Malne hace un guiño a sus clientas de Oriente Medio

Una modelo luce una creación de Malne, durante cuarta jornada de la Mercedes Benz Fashion Week que se celebra en IFEMA, en Madrid.

Una modelo luce una creación de Malne, durante cuarta jornada de la Mercedes Benz Fashion Week que se celebra en IFEMA, en Madrid.

La firma Malne se trasladó a un “lujo extravagante”, inspirado en la estética del Londres de los 70 y una tienda mítica, Biba, con la intención de que la moda se convierta en un “juego” que nos haga sentir “libres”,  según se ha visto hoy en MBFWM.

Estampados en “animal print” y pailletes, con “estudiados patrones” y mucha “arquitectura”, dieron paso a las transparencias en vestidos y cortes de inspiración oriental, en los que la silueta incorpora polisones que dan volumen al final de la espalda.

“Vivimos la colección en busca de la libertad”, explicaron sus creadores, Paloma Álvarez y Juanjo Mánez, impregnados de una orgía de brillos, crepé de seda y tul que presentaron con modelos con turbantes, un guiño, quizá, a sus clientas de Oriente Medio, después de desembarcar hace un año en la Semana de la Moda de Catar.

Una modelo luce una creación de Malne.

Una modelo luce una creación de Malne.

JUANA MARTÍN Y MARIA KE FISHERMAN

Cada uno con su esencia y universo personal, Juana Martín y María Ke Fisherman animaron la jornada con prendas ceñidas y escotadas, cañeras, rompedoras, con un toque canalla, propuestas que invitan a bailar rock andaluz y música “bakalao” sin perder glamur.

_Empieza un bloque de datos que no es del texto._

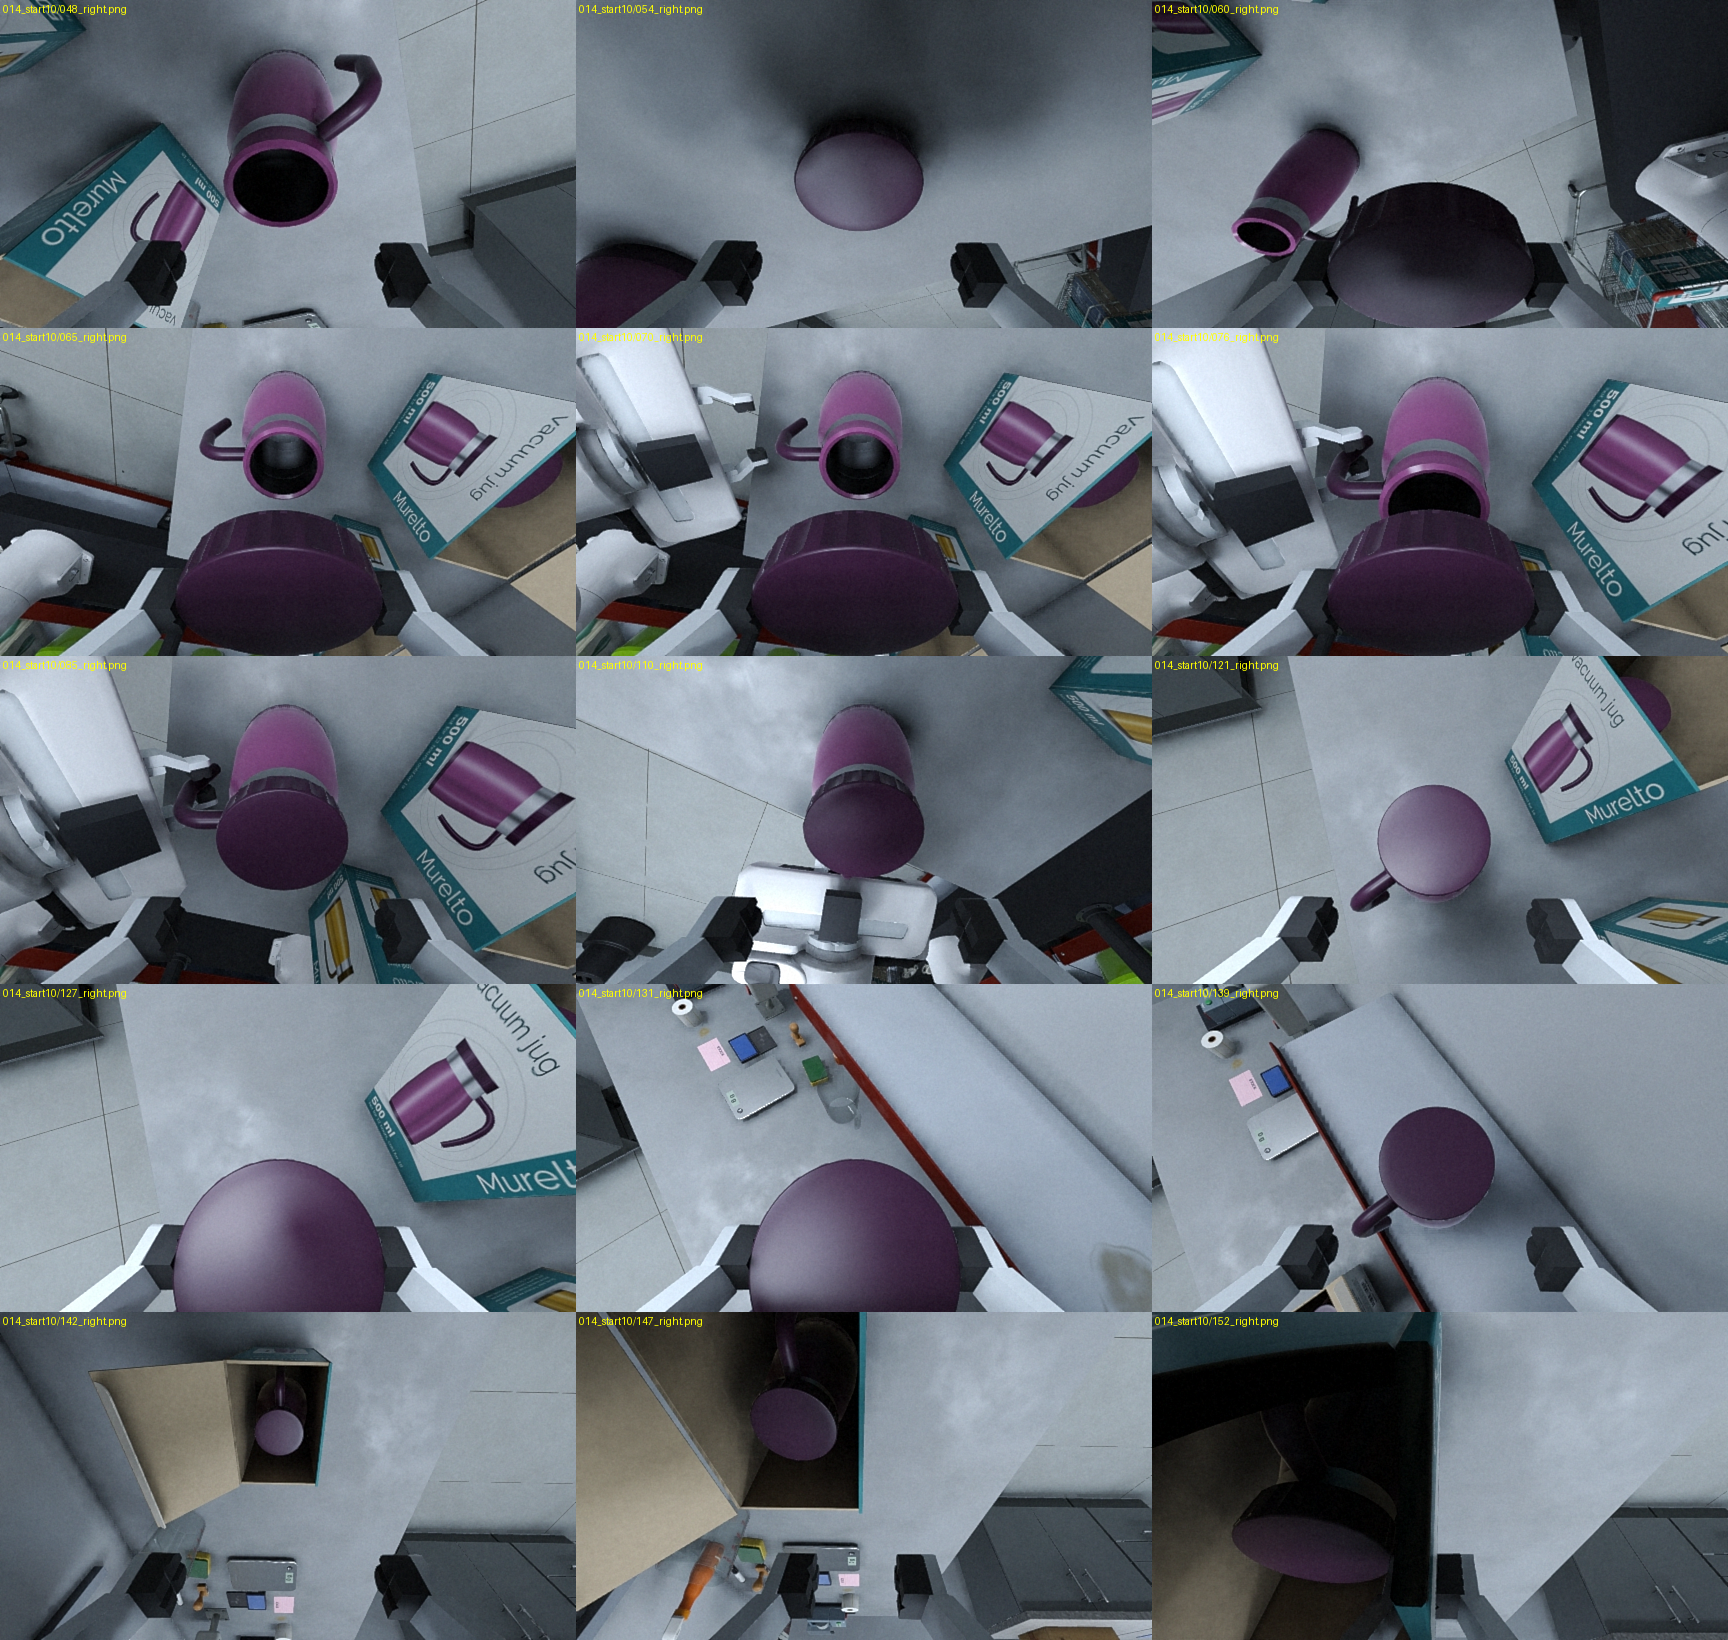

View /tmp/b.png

“Canalla y roquera”, así definió hoy su colección Juana Martín, quien propone líneas ajustadas, escotes descarados y faldas muy mini bajo los punteos roqueros de Medina Azahara.

La diseñadora ha crecido con esta música que nació en 1979, “ellos abanderaban una Andalucía moderna, alejada de las ferias y el folclore”, contó la diseñadora cordobesa que con su moda reivindica “la cultura de su tierra y el volante español”.

Esta idea, Juana Martín la traduce en veraniegos trajes de chaquetas estampados con vistosas estrellas, blusas con volantes y falditas muy cortas estampadas con rosas rojas, piezas que invitan a lucir piel y a marcar cintura.

El negro, color siempre presente en la colecciones de Juana Martín, ha teñido prendas de noche adornadas con plumas, volantes, lentejuelas y pedrería, unas piezas atractivas que exhalaban frescura.

Después, María Ke Fisherman, la firma del dúo creativo, María Lemus y Víctor Alonso, subieron a la pasarela un nuevo trabajo que abraza la música bakalao y busca referencias en los uniformes de los trabajadores de los años 70.

“Nosotros somos identidad, no tendencia”, expresó Víctor Alonso, quien reconoce que la mayoría de sus propuestas “no tienen género”.

Como novedad, estos diseñadores han utilizado estampados de cuadros escoceses para confeccionar un vestido desestructurado y napas estampadas con las que han cosido pantalones muy ceñidos, “más de fiesta”, apuntó María Lemús.

Esta pareja creativa, que suele eludir referencias fáciles y obvias, presenta un chándal tejido a ganchillo con bordados de “croché” por las monjas carmelitas de un convento en Huelva.

Esta temporada han desarrollado su colección más introspectiva, en la que sus influencias eternas, la ciudad, la música electrónica o la noche se funden con un estilo “cañero” a la par que poético.

En colaboración con la empresa de neumáticos Bridgestone, han sacado unos potentes bolsos a modo de rueda envuelta en una funda de ganchillo que resultaron divertidos.